NPC Bikini Competition Suit

After I met with my coach last Saturday I was so pumped. I mean, if she believes I can go from suuuuuper average to stage ready by April 8, why should I have any reason not to believe her? She’s the expert after all, not me.

She gave me a list of things to buy:

  • Competition Jewelry
  • Shoes
  • Bikini

Cost of an NPC Competition Suit

So the NPC bikini. There’s a couple of reasons why those models look so good in them. First, and most obviously, the girls wearing them are fit AF. But also, they’re like $300 bucks MINIMUM. You can drop a grand easy. The more you spend, the more bling you get. I compare it to triathlons – you can get an entry level from bikesdirect.com or spend more than the cost of a pre-owned Subaru. I opted for the bikes direct version.

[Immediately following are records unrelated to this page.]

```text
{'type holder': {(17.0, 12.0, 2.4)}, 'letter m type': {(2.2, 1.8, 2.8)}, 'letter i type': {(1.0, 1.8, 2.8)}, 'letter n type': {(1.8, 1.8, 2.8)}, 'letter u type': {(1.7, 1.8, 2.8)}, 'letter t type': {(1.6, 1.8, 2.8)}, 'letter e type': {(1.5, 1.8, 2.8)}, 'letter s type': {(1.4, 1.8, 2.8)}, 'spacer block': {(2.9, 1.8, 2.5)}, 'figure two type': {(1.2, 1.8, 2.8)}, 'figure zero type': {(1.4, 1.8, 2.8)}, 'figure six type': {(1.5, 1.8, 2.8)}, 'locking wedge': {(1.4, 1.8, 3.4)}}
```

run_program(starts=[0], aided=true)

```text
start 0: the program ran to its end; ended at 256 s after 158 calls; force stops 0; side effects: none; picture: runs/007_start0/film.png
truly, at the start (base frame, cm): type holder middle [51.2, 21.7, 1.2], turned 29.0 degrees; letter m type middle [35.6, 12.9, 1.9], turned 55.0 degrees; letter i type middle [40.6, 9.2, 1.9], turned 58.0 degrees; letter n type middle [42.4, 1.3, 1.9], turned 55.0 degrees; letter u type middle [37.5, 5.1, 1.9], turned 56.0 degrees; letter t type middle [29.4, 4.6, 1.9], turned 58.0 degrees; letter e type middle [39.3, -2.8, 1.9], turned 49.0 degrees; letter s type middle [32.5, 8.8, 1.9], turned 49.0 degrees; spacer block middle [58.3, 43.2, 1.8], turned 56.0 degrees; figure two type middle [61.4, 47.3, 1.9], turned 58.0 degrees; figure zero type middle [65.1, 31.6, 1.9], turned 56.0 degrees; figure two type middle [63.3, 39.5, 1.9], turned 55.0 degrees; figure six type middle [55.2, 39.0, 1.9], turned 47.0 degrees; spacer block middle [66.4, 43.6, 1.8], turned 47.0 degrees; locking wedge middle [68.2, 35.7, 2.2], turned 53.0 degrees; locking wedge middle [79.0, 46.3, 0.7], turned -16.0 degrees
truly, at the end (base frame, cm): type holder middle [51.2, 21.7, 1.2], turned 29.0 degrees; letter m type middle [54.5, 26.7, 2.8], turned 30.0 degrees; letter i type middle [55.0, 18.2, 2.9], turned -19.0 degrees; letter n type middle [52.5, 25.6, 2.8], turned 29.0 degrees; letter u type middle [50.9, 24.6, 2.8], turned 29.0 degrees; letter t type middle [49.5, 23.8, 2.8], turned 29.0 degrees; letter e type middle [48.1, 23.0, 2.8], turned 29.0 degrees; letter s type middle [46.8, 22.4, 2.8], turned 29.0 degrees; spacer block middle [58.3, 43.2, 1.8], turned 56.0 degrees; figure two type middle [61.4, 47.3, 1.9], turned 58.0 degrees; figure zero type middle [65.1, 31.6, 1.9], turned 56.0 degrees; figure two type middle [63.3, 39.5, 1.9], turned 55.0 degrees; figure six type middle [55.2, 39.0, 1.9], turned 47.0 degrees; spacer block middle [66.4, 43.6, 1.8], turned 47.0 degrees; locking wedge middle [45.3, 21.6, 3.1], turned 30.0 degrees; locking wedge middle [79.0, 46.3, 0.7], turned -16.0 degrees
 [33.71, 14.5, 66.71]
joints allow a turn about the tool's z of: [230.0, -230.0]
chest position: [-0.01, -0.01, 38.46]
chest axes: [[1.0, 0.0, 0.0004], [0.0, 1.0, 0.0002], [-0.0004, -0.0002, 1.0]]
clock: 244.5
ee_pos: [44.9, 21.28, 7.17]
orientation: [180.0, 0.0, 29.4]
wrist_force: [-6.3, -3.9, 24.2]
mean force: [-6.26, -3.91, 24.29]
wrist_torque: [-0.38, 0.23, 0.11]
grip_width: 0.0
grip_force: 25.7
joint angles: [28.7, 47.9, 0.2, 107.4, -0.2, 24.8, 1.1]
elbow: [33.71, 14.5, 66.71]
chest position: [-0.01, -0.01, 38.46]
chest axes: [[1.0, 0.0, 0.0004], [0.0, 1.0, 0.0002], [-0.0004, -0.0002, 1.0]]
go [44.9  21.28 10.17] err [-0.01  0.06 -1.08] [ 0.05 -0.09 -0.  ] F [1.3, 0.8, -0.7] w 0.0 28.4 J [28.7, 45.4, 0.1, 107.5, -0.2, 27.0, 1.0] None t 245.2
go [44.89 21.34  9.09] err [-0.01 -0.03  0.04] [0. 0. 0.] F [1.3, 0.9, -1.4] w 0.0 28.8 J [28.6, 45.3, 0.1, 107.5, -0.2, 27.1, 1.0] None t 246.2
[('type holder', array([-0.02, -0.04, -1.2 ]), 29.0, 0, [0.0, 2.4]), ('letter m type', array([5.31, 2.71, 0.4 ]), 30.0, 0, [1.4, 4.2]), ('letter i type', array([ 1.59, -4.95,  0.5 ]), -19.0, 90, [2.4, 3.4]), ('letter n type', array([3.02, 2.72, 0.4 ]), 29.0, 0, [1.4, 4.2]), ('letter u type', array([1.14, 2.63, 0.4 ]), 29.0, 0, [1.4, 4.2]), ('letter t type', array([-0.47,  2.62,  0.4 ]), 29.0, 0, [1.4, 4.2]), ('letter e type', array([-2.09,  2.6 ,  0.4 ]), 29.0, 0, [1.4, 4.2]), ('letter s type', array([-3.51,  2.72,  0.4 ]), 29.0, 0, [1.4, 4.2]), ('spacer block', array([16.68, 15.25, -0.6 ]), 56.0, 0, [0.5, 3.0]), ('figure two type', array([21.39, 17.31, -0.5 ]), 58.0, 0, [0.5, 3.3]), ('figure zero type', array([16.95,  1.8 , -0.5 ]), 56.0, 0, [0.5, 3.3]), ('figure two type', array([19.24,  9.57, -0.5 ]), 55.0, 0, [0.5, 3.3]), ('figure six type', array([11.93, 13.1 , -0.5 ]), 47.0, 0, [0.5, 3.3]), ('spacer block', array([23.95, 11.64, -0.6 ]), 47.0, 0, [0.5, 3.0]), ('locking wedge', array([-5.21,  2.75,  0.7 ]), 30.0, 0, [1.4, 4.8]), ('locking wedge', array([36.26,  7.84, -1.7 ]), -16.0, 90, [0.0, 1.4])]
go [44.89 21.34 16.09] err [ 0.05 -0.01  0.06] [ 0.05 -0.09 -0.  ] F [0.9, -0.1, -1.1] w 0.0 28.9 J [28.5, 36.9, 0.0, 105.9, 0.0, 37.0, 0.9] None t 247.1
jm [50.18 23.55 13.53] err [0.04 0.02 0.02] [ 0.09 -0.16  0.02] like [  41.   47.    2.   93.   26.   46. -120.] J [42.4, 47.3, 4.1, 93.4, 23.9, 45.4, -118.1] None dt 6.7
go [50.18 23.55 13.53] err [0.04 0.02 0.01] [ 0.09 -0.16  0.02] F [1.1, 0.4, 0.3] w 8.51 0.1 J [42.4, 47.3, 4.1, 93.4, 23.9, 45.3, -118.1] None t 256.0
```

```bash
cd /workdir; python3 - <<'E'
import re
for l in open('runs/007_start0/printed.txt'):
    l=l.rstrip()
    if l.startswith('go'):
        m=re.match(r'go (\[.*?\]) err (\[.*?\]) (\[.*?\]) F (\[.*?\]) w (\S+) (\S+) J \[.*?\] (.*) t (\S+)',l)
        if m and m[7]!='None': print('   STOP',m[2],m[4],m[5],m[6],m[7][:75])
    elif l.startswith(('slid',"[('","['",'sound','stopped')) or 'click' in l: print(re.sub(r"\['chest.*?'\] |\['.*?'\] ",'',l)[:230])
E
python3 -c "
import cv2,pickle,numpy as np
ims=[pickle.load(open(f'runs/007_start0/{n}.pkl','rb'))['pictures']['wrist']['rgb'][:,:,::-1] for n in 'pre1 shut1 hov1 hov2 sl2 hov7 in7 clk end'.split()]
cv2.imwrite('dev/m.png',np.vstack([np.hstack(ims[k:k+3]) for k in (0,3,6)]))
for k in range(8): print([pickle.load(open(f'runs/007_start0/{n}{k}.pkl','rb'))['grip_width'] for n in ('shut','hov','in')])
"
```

I contact the NPC bikini maker (Seamstress? Bedazzler?) and she asks for my height, weight, hip size, chest size. Normal stuff for a custom, blinged-out bikini. And then she says “ok so you’re 5’2″ so your competition weight will be what, like 105? 110?”

Hold the f***ing phone. 105?! I’m 122! And I’m not starving and eating celery sticks over here but I do NOT have another 17 pounds to lose! I literally just lost 17 pounds.

How Much Do NPC Competitors Weigh?

I immediately start googling BMI charts and NPC competitors’ weight like my life depends on it. Turns out, 105 at 5’2″ is definitely unrealistic and unhealthy for me (Have you seen my chest? Right there is at least 10 pounds).

But then again, maybe everything that everyone (who, by the way, has NEVER competed) is telling me is true – that this is a totally unhealthy sport where you basically starve yourself, develop an eating disorder and die.

Maybe not.

Time to call the coach…

So ya, I overreacted. Which comes as no surprise to ANYONE who knows me at all, I’m sure.

According to my coach (and my mother) I HAVE to stop obsessing over the scale. Instead, I get to obsess over inches – where they are currently, where they should be, where they should not be.

And this week, I’m happy to report I’ve lost one inch from my waist. So I guess eating chicken and broccoli every 3 hours is working. Bring on that bikini.